Energy retrofit and conservation of built heritage using multi-objective optimization : demonstration on a medieval building

Energy retrofit of historic buildings is a complex activity, which requires a multidisciplinary approach. Interventions should limit energy consumption, consider users’ comfort and preserve cultural and aesthetic values. While the impacts of interventions on energy performance and comfort can be quantified in advance using simulation software, conservation aspects are less tangible. In this paper we propose a method to identify retrofit strategies that are optimal from an energy, comfort and conservation point of view. The first step is to choose a set of interventions and conservation aspects to consider. This requires a multidisciplinary team of experts. Next, quantitative metrics for assessing energy performance, comfort and conservation are defined. Through a multi‐objective optimization, the combinations of interventions that yield the best tradeoffs among these objectives are found.
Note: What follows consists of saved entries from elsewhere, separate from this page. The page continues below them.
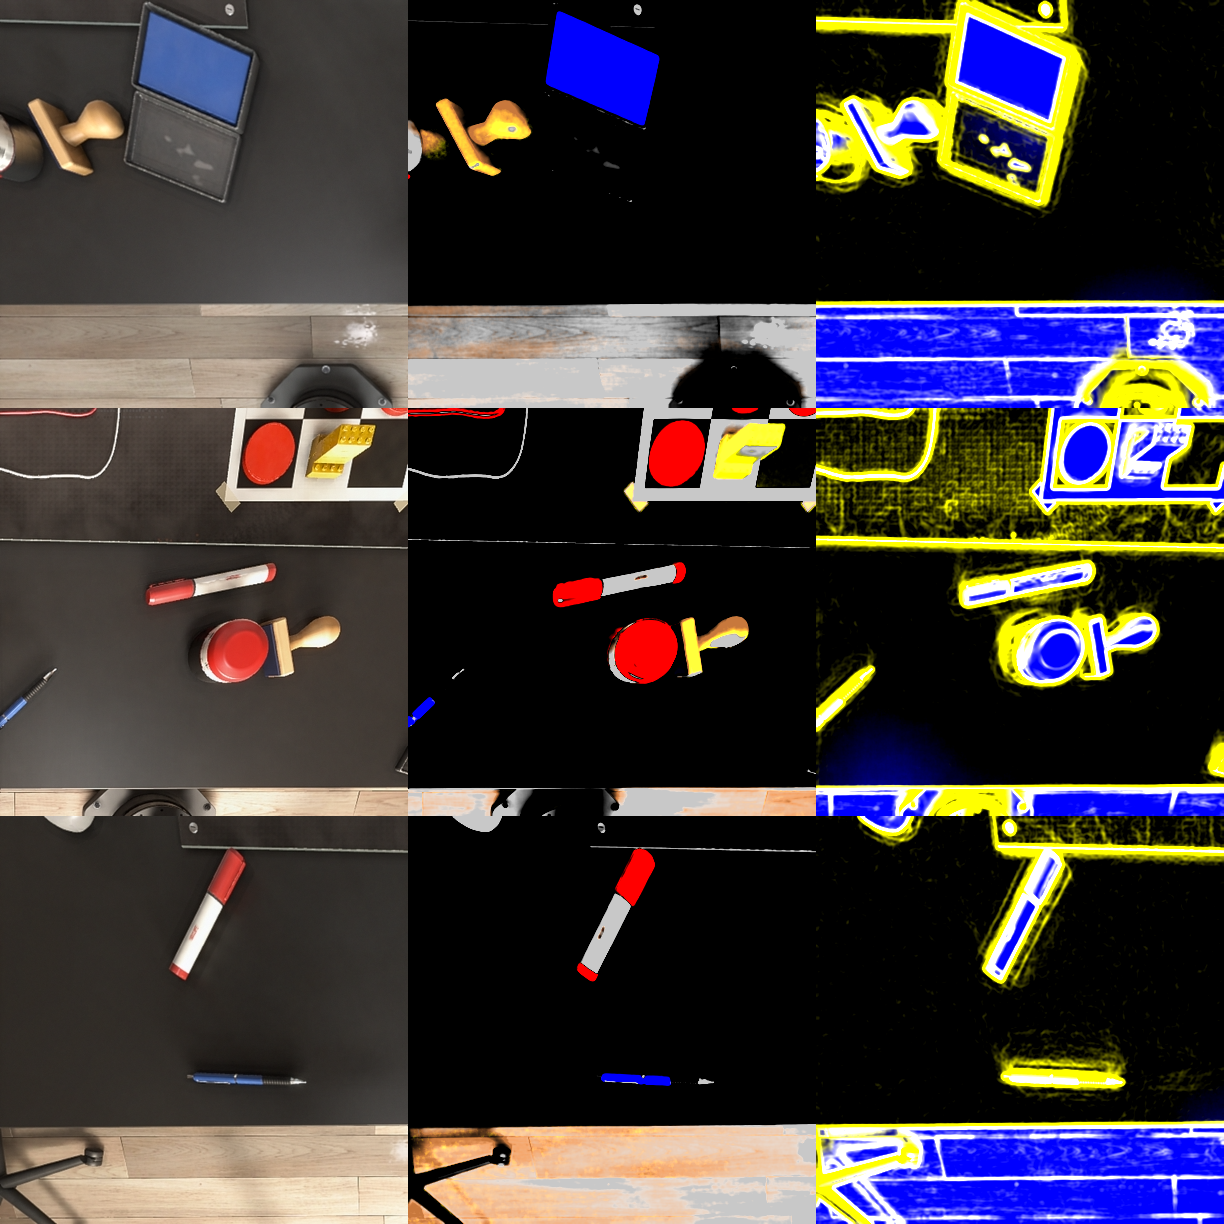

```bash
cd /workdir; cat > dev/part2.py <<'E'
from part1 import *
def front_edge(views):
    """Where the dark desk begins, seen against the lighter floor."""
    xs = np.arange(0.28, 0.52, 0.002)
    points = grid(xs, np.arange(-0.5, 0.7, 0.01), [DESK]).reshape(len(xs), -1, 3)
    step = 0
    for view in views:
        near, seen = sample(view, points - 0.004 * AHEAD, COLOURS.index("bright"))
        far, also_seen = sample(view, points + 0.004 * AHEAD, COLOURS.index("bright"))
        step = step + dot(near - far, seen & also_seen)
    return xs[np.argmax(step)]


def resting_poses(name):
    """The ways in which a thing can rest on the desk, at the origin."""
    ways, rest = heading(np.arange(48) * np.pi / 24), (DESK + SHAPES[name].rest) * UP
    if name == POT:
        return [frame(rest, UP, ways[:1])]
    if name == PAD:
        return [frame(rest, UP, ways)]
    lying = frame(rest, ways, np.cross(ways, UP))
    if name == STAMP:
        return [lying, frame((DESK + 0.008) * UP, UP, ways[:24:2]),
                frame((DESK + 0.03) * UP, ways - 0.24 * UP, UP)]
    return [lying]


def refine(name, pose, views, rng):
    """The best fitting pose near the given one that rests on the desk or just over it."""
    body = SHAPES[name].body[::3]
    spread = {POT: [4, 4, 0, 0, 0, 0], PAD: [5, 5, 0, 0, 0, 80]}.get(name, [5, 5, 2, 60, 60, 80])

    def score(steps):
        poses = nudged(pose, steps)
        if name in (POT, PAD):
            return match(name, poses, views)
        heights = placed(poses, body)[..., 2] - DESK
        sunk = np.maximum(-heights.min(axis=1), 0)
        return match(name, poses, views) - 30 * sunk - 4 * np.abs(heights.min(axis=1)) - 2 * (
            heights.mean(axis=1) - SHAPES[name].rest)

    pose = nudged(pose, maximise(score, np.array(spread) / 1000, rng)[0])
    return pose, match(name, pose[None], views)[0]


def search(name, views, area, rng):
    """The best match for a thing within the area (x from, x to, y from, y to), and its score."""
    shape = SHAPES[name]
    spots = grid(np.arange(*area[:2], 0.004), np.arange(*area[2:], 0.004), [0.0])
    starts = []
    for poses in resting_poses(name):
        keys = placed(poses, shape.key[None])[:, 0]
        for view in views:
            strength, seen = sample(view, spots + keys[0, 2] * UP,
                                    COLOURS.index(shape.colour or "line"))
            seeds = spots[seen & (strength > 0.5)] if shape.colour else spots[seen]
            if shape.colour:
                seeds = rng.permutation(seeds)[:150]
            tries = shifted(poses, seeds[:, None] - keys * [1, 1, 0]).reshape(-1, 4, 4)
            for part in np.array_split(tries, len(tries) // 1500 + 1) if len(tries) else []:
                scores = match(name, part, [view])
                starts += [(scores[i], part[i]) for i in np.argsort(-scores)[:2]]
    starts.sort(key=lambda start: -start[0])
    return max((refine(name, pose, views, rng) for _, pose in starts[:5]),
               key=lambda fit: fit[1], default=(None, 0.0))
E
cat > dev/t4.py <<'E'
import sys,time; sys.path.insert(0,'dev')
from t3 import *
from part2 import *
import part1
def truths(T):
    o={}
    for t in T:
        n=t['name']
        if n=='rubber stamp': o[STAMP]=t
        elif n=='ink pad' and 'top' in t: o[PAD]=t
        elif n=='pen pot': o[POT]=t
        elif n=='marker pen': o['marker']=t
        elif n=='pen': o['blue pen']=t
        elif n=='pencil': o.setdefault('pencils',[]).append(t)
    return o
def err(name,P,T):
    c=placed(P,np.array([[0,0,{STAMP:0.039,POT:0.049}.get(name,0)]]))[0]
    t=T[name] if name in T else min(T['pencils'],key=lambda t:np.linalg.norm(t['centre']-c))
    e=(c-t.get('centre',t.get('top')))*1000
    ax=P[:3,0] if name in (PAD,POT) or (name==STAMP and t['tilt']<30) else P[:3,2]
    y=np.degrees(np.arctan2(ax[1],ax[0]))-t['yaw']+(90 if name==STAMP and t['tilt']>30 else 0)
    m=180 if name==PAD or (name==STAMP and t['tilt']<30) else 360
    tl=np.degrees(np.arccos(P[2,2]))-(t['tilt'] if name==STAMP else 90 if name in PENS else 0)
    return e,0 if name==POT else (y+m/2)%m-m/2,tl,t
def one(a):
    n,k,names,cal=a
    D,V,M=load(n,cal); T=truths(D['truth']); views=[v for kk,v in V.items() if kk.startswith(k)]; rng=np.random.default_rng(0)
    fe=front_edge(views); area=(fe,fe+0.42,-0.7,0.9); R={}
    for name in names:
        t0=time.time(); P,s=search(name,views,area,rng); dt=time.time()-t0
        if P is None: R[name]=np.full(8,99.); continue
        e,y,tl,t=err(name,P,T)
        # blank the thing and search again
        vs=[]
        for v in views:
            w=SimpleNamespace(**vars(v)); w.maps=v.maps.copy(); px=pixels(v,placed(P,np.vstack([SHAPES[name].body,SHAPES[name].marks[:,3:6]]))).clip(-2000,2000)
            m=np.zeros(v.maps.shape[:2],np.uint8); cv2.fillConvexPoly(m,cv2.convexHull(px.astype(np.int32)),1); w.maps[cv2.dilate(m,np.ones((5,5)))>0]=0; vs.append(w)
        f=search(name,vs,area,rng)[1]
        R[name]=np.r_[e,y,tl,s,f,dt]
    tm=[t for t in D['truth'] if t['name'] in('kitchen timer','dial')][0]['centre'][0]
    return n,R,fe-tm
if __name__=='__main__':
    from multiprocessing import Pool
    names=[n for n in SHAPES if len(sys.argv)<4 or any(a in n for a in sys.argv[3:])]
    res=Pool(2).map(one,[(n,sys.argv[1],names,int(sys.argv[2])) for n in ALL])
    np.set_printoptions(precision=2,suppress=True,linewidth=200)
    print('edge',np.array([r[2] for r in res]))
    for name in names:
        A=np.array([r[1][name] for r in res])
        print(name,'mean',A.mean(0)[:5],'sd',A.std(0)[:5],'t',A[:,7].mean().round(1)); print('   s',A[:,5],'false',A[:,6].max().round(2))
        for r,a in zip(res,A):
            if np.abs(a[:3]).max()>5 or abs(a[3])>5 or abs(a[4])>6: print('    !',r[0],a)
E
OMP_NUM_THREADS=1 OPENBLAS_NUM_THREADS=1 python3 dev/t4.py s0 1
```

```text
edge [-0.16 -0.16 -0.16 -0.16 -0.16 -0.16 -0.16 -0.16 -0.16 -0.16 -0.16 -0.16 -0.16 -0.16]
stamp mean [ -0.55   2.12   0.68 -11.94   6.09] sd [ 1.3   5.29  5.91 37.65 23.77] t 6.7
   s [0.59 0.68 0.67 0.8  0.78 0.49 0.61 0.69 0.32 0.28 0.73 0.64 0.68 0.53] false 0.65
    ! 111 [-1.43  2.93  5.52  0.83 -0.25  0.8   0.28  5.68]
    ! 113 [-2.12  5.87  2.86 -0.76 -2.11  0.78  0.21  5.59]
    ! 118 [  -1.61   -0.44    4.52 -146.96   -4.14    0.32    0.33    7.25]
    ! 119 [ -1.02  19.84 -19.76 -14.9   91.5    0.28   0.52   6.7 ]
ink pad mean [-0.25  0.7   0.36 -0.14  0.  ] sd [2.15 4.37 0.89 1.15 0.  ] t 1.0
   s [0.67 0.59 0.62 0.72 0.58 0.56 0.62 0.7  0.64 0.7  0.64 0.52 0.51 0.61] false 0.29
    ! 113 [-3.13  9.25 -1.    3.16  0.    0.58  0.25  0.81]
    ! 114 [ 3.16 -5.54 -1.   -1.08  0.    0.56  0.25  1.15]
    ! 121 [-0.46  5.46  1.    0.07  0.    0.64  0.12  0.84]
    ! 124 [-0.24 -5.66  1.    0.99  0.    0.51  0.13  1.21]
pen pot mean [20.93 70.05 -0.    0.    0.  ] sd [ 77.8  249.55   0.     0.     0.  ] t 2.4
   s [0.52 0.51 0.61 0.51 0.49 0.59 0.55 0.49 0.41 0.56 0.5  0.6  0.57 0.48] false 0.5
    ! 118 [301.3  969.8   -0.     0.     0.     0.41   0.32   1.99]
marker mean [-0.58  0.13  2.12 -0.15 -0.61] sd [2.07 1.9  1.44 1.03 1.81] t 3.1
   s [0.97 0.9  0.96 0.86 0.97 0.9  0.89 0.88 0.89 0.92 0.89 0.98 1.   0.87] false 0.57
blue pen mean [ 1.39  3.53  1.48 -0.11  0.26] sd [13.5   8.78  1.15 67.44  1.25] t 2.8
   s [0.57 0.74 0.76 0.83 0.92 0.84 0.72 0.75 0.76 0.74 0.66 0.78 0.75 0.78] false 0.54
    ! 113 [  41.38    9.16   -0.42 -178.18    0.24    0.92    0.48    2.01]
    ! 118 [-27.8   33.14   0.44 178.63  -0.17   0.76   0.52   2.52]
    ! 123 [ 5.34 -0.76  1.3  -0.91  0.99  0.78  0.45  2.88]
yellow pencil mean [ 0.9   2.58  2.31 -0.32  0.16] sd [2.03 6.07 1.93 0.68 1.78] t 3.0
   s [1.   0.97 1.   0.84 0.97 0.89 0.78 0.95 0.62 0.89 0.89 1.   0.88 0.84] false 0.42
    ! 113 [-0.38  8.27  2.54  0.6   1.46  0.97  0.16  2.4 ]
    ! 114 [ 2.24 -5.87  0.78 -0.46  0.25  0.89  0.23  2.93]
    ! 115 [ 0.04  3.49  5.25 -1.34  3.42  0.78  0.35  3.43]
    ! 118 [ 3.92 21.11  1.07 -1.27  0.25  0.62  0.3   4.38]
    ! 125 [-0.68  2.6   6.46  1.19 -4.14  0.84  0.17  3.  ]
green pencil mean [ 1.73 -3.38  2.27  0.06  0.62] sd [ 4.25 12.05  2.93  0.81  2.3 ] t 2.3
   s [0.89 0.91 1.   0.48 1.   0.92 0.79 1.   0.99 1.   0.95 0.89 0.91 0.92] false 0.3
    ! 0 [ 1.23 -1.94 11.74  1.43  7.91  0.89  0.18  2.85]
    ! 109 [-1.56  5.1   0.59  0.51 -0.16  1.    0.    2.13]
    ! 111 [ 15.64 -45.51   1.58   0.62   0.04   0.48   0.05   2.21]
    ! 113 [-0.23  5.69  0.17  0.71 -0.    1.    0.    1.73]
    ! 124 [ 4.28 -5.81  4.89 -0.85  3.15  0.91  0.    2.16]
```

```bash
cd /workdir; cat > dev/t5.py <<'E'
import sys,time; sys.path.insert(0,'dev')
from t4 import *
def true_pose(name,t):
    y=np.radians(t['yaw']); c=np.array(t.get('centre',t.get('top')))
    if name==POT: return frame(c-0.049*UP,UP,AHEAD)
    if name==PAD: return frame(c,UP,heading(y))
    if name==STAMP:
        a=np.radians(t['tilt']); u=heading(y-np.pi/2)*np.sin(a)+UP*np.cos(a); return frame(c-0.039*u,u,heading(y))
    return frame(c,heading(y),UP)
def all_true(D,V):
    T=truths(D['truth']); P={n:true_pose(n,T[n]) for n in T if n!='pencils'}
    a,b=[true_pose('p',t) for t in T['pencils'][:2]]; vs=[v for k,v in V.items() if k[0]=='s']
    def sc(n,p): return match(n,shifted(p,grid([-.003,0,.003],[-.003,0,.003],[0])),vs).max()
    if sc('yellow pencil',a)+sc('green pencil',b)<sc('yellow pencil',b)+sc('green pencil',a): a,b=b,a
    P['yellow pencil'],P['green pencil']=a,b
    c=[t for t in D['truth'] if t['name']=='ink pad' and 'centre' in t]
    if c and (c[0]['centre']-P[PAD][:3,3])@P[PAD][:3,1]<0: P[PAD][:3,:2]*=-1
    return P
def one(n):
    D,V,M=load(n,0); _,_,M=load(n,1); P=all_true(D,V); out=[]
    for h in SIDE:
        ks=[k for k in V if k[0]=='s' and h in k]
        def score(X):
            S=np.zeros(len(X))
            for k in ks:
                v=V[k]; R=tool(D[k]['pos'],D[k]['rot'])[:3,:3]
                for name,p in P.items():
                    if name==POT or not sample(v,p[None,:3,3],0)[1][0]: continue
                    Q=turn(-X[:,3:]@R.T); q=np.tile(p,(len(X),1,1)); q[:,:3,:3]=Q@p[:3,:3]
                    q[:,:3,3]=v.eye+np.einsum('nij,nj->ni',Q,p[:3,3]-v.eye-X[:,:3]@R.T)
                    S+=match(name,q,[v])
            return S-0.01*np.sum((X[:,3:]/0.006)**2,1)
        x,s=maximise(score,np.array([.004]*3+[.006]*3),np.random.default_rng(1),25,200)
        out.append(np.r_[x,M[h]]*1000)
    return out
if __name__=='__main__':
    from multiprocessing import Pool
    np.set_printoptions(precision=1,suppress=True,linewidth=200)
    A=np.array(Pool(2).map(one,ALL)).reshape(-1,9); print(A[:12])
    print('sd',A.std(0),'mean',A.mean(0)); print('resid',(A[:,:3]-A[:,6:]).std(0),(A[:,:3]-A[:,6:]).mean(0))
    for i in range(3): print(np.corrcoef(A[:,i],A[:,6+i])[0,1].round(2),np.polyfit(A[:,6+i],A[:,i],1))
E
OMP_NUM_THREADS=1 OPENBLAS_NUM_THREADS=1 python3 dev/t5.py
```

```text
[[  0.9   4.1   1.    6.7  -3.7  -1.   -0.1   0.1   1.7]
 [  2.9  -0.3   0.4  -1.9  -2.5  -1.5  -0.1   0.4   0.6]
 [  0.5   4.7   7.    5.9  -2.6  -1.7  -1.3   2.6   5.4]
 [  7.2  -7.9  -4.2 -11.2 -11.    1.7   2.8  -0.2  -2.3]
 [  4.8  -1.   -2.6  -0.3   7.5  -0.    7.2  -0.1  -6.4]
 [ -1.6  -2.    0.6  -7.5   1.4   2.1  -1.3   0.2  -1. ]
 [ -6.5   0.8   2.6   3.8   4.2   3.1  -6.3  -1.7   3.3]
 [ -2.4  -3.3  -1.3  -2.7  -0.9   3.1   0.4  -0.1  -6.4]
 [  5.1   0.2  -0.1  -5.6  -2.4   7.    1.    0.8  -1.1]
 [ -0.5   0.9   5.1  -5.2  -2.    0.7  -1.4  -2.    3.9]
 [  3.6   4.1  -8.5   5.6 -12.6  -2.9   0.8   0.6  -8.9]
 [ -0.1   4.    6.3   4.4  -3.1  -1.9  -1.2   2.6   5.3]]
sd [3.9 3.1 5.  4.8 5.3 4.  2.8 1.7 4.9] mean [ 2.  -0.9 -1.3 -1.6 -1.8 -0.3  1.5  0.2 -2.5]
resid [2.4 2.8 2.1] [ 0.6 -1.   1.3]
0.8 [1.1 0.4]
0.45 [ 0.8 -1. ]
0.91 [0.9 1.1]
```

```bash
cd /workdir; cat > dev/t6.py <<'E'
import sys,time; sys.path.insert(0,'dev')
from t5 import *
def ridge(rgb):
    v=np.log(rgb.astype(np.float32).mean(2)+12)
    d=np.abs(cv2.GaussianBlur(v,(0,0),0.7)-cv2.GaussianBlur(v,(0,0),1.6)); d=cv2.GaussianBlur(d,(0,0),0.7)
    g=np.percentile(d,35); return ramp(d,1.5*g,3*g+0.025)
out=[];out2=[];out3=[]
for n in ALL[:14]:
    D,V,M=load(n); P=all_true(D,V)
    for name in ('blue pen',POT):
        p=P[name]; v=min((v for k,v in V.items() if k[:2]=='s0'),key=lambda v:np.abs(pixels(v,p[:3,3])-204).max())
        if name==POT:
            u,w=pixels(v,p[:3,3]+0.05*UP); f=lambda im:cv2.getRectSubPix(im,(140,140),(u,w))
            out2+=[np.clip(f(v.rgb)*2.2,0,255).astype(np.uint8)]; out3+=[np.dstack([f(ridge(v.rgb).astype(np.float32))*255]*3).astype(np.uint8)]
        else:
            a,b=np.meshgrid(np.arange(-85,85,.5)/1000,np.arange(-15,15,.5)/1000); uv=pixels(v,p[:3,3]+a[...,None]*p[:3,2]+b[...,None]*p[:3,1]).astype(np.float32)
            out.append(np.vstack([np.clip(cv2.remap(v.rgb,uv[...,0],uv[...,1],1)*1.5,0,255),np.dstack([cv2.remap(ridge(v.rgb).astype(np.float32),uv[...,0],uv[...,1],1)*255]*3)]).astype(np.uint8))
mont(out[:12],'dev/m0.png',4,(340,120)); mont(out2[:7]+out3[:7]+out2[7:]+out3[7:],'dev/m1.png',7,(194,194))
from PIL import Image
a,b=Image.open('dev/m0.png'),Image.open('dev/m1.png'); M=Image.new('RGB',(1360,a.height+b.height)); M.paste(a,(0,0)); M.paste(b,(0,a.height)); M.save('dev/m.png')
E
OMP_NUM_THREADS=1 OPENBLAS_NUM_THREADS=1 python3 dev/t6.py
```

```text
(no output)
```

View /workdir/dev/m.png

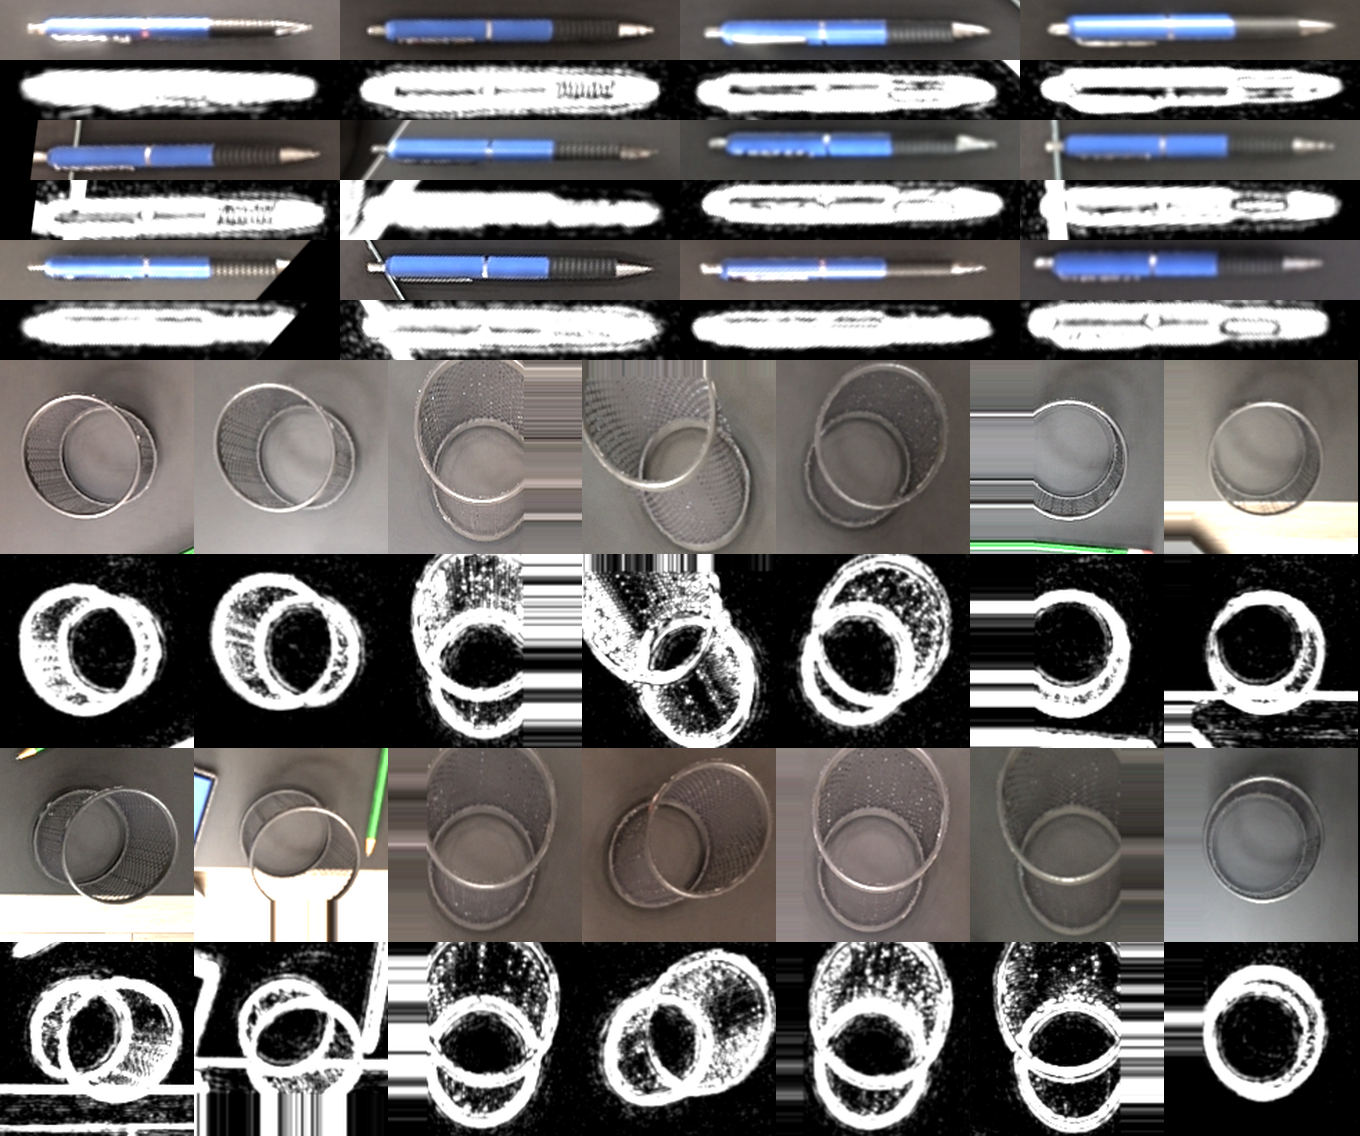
We demonstrate the method on a calibrated EnergyPlus model of the “Waaghaus” (weigh house), a medieval building in Bolzano located in the north of Italy. The aim is to transform this currently vacant building into a cultural center. We considered the following interventions: external and internal envelope insulation with varying materials and thicknesses, airtightness improvements, replacement of windows and summer ventilation availability. Conservation aspects taken into account were visual, physical and spatial impact of the interventions on the building’s heritage significance. We selected the hourly sum of all sensible and latent ideal loads for heating and cooling over a year as energy performance metric. All internal loads were modelled according to the planned future use of the building. We assigned a score to each intervention equal to the number of conservation aspects met. The yearly average of the absolute values of the predicted mean vote was used as a proxy for comfort. We performed the multi‐ objective optimization with the C code NSGA‐II, which implements a genetic algorithm based on non‐dominated sorting. As a result we obtained solutions with an absolute mean PMV of 0.5, an annual ideal load for heating and cooling of 20 kWh/m2 and a good level of conservation.